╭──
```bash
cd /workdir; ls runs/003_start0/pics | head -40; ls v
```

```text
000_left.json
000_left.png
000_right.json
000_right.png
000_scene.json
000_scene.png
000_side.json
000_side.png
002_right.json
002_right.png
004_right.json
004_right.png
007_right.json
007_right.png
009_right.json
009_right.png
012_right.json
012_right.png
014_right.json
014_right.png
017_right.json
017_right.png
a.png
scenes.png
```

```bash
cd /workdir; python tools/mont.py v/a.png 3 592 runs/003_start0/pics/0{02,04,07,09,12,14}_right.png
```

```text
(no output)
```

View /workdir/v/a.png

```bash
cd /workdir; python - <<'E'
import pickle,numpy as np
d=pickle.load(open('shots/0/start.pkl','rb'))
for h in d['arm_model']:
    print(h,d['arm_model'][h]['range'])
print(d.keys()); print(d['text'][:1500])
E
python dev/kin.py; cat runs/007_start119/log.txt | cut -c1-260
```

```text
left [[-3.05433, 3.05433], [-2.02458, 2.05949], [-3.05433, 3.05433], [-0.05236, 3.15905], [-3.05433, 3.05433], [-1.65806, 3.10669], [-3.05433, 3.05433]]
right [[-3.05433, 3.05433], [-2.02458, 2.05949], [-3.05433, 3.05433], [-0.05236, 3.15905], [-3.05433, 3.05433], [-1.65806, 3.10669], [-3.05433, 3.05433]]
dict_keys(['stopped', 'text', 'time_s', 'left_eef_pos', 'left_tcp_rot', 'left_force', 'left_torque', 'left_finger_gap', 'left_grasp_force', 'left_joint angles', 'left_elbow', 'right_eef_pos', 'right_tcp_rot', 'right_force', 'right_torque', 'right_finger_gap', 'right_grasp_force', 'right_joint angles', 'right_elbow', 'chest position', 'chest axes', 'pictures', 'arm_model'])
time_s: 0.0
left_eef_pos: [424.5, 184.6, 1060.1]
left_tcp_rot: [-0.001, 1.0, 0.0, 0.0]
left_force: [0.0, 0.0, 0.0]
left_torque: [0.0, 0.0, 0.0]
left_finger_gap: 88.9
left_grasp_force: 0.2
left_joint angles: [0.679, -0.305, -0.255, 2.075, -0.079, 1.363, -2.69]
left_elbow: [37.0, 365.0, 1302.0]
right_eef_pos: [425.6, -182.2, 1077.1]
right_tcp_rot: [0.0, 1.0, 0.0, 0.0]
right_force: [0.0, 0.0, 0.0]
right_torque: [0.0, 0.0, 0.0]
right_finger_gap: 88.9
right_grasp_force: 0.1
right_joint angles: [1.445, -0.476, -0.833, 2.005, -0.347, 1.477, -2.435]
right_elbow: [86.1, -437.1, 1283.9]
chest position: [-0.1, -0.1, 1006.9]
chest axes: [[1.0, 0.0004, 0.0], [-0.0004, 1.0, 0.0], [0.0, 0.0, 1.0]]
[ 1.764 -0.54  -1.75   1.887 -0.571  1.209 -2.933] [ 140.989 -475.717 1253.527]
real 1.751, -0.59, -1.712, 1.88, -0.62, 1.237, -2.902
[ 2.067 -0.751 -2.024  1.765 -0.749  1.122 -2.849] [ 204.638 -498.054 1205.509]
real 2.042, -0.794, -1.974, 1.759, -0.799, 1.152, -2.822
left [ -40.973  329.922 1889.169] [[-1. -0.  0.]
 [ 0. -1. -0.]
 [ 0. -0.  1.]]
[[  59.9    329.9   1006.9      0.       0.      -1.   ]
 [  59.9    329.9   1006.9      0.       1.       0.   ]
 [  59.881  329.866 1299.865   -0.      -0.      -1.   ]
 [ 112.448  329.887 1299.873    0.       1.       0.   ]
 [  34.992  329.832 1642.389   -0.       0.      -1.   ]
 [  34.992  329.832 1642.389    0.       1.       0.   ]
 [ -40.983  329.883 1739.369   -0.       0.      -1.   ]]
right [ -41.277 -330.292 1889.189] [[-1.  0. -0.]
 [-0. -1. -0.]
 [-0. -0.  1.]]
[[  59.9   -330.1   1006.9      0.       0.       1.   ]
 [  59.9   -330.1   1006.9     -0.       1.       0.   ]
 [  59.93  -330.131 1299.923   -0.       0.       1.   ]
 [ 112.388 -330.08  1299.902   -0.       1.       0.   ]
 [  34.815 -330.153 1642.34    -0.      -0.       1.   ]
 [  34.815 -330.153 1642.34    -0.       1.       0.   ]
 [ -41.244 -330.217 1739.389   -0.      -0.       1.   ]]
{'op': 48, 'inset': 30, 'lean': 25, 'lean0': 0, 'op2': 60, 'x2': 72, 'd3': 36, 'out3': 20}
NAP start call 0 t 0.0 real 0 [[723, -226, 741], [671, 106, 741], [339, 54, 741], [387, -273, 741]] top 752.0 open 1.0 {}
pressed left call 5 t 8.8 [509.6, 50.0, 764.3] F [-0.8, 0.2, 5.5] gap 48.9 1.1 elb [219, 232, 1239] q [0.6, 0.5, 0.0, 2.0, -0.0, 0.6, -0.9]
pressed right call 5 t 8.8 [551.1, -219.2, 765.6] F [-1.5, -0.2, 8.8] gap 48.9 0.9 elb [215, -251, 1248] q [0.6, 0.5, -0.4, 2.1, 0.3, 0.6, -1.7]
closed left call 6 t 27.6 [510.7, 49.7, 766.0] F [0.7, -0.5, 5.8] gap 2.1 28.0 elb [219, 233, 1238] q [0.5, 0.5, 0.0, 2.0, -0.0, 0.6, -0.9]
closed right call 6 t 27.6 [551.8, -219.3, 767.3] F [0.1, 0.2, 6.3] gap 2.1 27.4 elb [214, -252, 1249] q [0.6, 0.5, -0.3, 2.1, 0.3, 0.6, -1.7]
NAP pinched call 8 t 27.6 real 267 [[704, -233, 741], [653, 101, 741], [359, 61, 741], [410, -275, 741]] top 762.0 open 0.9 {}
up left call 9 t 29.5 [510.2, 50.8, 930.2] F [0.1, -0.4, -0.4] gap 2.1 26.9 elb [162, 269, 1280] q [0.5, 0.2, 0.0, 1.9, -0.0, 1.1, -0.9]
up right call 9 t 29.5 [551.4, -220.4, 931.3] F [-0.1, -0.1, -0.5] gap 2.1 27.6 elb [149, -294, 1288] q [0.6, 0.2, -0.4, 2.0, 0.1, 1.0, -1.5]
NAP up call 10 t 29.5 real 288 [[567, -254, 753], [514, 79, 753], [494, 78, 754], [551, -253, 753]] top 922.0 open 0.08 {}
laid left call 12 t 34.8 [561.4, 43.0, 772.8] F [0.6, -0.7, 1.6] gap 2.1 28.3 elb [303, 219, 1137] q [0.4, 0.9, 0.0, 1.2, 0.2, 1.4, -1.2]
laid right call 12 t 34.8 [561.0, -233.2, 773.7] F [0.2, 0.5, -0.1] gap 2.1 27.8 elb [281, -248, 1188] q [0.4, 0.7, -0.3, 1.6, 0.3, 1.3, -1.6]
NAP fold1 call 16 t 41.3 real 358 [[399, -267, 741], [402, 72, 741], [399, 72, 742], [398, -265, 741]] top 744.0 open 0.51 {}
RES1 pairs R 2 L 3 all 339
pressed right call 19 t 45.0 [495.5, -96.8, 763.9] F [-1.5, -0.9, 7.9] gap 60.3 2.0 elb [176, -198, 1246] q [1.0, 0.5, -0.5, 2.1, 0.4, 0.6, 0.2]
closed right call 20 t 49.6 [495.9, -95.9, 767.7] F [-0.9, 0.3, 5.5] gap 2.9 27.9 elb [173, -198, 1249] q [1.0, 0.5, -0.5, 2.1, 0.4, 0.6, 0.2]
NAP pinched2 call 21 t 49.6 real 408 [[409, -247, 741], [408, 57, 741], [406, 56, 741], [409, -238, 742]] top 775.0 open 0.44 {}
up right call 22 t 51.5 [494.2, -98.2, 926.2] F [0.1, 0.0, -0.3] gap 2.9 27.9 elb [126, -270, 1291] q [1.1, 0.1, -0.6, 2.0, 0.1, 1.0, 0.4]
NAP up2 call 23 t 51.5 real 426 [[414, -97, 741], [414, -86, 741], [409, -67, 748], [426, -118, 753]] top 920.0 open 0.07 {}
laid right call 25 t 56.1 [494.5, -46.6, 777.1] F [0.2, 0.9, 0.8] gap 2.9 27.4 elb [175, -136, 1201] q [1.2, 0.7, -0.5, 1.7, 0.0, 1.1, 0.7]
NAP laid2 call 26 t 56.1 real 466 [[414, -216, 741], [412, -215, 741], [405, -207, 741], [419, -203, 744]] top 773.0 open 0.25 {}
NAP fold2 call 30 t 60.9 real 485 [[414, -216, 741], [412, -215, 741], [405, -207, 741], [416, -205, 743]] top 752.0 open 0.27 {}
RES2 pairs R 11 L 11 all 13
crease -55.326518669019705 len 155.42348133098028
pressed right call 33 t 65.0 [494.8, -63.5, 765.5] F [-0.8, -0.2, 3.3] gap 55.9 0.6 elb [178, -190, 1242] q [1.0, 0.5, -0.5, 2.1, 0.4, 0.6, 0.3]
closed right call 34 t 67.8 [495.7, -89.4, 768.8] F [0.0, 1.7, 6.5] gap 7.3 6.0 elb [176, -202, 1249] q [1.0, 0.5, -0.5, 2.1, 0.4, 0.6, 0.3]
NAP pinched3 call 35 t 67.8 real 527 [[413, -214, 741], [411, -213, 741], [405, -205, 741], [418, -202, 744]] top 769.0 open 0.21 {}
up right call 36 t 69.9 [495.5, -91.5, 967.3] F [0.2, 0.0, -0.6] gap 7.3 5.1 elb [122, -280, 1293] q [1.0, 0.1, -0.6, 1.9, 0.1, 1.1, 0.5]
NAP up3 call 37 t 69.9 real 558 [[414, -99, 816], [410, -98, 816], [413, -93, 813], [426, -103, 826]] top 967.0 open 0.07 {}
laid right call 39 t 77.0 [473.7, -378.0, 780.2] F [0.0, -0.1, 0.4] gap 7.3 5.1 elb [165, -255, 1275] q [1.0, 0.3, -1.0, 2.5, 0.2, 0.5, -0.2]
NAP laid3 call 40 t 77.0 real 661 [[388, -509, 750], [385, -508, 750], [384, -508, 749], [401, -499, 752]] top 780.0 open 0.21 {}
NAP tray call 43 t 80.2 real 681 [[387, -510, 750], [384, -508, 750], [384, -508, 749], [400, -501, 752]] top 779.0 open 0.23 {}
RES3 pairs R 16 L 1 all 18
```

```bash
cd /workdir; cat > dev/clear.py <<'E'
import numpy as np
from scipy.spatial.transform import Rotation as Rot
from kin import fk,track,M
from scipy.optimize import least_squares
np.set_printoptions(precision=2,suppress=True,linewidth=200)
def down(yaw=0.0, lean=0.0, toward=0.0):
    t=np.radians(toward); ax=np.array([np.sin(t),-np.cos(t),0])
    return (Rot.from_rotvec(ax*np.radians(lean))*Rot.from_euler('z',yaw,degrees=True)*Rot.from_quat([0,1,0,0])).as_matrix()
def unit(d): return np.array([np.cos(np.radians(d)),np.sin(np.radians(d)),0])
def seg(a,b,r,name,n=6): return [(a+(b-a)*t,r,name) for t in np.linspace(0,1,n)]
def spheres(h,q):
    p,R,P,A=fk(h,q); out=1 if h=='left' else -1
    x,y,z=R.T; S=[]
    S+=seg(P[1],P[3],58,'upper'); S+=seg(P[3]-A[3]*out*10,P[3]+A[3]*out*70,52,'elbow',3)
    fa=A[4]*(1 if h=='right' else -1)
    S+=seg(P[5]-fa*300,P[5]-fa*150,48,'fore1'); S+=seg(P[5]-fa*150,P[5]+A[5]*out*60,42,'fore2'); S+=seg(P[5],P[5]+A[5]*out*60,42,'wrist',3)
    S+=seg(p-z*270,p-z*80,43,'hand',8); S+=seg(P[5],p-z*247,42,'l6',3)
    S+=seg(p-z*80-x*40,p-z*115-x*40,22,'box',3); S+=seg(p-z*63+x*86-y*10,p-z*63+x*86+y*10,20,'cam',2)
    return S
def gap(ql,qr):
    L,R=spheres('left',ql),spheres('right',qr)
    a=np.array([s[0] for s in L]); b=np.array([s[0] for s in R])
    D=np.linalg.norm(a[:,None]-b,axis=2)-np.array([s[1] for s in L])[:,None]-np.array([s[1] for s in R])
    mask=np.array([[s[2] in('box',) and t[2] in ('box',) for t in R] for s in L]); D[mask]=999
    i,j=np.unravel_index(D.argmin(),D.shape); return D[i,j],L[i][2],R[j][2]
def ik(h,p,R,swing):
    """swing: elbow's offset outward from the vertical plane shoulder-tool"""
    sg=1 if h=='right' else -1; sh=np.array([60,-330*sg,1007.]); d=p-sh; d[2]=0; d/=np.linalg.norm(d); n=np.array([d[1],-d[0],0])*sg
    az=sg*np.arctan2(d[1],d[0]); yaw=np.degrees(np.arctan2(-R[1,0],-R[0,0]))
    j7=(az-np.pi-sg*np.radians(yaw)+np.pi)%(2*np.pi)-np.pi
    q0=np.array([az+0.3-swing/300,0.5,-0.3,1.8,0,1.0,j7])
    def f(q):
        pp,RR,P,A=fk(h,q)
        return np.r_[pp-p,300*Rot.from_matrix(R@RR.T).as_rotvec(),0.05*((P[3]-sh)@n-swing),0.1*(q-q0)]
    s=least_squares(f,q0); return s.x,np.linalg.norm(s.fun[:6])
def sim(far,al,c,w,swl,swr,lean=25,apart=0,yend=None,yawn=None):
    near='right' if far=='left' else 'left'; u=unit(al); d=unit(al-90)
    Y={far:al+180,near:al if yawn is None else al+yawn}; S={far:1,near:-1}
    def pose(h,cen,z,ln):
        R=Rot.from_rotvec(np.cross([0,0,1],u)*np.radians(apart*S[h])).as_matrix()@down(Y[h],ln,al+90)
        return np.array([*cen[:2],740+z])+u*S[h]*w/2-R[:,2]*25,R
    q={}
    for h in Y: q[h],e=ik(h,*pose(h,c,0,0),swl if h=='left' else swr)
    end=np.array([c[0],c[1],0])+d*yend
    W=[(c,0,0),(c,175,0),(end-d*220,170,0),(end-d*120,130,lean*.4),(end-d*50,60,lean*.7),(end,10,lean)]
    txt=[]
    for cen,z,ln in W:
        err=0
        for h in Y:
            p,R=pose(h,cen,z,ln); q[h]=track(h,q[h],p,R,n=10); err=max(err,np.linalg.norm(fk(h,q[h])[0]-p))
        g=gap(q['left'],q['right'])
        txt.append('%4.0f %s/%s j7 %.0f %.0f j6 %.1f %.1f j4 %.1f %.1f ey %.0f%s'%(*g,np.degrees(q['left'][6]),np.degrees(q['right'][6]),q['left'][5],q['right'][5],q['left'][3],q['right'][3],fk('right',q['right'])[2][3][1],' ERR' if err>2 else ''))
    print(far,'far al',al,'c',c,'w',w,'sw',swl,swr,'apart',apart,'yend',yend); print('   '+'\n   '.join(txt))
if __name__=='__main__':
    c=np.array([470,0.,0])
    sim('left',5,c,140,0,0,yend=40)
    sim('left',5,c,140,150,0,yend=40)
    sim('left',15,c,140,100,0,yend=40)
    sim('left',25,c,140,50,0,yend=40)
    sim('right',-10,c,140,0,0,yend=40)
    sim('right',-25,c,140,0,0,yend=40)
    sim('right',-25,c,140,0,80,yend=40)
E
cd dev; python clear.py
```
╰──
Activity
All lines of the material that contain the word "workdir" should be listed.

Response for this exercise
cd /workdir; ls runs/003_start0/pics | head -40; ls v
cd /workdir; python tools/mont.py v/a.png 3 592 runs/003_start0/pics/0{02,04,07,09,12,14}_right.png
View /workdir/v/a.png
cd /workdir; python - <<'E'
cd /workdir; cat > dev/clear.py <<'E'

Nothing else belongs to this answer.